Neurodevelopmental assessment practices in the longitudinal birth cohort studies at the Children’s Centers were guided by many of the principles outlined above. Most centers conducted neurodevelopmental assessments at various ages after birth (see ). For the first 5 years of funding, most centers conducted assessments at 12 months and 24 months of age.
Neurodevelopmental assessment in the Children’s Centers for the first 5-year funding cycle.
A diverse group of standardized neurodevelopmental assessment tools were employed. There were no attempts to develop common protocols among the centers conducting neuroepidemiologic studies. Differences in tests and timing of assessment reflect variations in the toxicants under study, their hypothesized effects, and practical considerations. Four centers conducted neonatal assessments; three used the NBAS (Brazelton 1984
; Brazelton and Nugent 1995
), and one used the NICU Network Neurobehavioral Scale (Lester et al. 2004
). The Bayley Scales of Infant Development–II (Bayley 1993
), which provides standard scores for mental and psychomotor development, were used by all centers at 12 months of age and by most at 24 months. All centers adjusted the child’s chronologic age for prematurity on the Bayley scales until 24 months.
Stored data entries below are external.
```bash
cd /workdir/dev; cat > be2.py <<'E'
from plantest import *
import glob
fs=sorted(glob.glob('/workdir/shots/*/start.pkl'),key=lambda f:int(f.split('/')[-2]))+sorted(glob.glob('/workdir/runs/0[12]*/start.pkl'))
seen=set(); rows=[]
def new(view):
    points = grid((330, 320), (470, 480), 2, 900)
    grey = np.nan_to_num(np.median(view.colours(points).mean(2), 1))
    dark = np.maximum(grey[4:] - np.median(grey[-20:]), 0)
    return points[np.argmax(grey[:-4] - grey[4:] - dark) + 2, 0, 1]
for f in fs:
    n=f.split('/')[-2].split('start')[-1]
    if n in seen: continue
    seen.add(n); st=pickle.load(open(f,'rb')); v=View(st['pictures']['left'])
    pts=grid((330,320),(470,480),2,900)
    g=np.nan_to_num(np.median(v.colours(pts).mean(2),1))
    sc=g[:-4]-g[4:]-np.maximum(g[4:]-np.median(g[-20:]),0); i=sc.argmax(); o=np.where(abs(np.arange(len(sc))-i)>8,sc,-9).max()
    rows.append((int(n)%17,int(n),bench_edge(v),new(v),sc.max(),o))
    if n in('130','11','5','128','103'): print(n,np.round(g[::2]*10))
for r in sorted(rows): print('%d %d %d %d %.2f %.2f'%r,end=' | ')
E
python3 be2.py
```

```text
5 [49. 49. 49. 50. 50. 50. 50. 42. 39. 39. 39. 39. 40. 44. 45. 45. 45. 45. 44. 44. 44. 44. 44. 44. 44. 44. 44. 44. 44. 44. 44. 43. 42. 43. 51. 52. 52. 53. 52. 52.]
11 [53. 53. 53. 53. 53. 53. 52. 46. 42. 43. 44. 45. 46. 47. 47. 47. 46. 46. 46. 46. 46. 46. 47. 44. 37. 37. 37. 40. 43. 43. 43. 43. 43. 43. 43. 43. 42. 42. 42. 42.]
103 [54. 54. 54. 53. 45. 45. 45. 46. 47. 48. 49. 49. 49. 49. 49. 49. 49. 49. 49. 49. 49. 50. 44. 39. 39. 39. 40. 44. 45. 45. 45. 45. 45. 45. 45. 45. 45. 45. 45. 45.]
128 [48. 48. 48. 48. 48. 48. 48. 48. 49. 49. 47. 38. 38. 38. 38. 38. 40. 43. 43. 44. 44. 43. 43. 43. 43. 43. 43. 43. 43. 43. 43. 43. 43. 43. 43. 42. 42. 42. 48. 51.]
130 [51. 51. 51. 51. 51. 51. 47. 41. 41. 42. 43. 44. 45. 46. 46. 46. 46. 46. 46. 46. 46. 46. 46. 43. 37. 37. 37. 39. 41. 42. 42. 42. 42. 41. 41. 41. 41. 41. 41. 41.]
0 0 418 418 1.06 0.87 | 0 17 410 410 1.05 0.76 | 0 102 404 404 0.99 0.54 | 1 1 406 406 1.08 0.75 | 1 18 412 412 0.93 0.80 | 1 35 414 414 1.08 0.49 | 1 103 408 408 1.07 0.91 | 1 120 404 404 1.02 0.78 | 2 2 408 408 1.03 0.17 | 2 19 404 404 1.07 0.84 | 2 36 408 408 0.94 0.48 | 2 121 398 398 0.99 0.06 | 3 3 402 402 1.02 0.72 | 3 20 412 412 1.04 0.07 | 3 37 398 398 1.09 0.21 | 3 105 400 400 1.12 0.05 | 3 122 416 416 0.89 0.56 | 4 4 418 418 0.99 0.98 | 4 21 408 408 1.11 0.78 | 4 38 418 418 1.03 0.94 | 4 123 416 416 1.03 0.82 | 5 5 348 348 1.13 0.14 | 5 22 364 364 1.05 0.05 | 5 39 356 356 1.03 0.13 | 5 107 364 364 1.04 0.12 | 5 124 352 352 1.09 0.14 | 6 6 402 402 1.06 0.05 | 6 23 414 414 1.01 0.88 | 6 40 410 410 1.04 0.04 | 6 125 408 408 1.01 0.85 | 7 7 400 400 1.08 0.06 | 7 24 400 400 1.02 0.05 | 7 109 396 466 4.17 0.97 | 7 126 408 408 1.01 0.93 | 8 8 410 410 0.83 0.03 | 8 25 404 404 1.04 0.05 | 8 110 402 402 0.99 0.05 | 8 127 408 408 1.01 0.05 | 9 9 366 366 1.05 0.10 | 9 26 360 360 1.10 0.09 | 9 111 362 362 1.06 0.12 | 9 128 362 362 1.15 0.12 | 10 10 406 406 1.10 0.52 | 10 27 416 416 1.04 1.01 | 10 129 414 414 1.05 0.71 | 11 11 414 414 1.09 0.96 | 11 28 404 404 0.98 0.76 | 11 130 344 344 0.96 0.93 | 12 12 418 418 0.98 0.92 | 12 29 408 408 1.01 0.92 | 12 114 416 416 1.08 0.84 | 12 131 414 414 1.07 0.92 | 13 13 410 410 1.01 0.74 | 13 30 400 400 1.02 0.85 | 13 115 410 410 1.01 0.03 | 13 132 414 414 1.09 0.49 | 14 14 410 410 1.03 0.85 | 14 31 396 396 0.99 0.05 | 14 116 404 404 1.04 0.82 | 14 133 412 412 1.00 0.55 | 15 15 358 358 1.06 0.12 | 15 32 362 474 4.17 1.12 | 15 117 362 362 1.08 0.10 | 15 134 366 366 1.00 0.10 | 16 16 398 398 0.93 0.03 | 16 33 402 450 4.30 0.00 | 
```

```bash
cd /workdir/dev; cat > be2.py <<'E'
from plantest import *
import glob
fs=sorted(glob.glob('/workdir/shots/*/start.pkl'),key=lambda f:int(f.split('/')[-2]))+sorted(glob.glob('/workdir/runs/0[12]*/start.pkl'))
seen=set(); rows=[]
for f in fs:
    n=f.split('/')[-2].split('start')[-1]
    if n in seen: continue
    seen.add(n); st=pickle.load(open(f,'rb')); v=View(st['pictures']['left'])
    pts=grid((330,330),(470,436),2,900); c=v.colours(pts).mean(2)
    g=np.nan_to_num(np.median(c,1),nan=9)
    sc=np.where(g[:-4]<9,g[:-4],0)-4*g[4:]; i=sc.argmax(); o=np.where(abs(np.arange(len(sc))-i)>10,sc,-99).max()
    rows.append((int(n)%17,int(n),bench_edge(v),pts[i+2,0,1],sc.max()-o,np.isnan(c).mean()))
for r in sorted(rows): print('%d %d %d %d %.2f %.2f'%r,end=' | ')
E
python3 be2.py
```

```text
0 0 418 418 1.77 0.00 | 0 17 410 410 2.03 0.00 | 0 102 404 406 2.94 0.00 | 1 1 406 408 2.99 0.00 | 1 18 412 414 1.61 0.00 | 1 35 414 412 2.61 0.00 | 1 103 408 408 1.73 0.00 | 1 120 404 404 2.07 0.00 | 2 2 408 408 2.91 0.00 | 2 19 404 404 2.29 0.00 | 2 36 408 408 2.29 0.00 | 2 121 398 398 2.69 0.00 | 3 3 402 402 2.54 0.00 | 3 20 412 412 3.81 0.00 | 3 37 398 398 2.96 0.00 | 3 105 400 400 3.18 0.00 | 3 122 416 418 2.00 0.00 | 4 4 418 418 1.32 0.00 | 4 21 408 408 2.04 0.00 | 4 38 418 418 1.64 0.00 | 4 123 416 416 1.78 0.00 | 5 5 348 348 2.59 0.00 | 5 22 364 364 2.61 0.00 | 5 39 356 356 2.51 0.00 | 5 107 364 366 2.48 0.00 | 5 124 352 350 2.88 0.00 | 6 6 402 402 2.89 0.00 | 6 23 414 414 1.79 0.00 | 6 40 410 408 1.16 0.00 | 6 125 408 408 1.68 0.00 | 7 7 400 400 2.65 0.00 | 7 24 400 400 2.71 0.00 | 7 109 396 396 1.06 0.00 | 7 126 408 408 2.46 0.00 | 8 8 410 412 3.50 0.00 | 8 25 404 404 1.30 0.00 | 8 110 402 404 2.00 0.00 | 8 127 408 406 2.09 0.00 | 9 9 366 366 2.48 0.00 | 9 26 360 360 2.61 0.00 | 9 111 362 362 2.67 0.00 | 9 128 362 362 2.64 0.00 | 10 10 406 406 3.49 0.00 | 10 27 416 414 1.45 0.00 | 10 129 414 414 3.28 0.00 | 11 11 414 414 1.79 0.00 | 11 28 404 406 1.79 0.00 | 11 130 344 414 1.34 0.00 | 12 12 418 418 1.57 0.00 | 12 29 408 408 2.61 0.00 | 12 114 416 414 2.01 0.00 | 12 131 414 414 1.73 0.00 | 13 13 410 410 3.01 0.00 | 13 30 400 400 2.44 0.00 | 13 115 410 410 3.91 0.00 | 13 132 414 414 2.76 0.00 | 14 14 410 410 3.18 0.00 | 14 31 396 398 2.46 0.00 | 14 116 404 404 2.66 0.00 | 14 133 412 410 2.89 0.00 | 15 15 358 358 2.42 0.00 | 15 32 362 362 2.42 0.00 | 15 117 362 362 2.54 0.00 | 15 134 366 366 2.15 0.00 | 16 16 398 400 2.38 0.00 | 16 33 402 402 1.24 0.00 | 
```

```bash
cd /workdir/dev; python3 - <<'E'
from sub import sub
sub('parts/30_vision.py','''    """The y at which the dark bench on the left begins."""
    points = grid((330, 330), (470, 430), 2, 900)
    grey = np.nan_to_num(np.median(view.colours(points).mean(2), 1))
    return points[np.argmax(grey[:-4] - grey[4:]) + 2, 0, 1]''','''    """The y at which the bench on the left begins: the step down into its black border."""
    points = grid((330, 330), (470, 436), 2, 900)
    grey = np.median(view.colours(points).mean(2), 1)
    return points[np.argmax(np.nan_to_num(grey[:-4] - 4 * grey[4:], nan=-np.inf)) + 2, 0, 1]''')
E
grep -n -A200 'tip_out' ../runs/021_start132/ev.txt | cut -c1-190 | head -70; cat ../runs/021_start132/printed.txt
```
A variety of other assessment tools were used to measure domains including developmental milestones, language, and behavior. A few centers employed more experimental protocols, including assessment of visual recognition memory, the autonomic nervous system, and measures of learning that parallel some of those used in animal studies. The centers at Illinois and the University of Cincinnati also assess the child’s hearing.
The choice of neurodevelopmental tests was based first on the age of the child, followed by other considerations including tests employed in previous studies, the domains of behavior thought to be affected by the main toxicant(s) under study, the availability of tests in the language of the study population, time required to administer the examination, and the test’s suitability for administration by non-doctoral-level examiners. Some centers, especially those with low-income or bilingual study populations, found it necessary to select assessment tools with a lower end of functioning range, considerably below the ages of the children being assessed.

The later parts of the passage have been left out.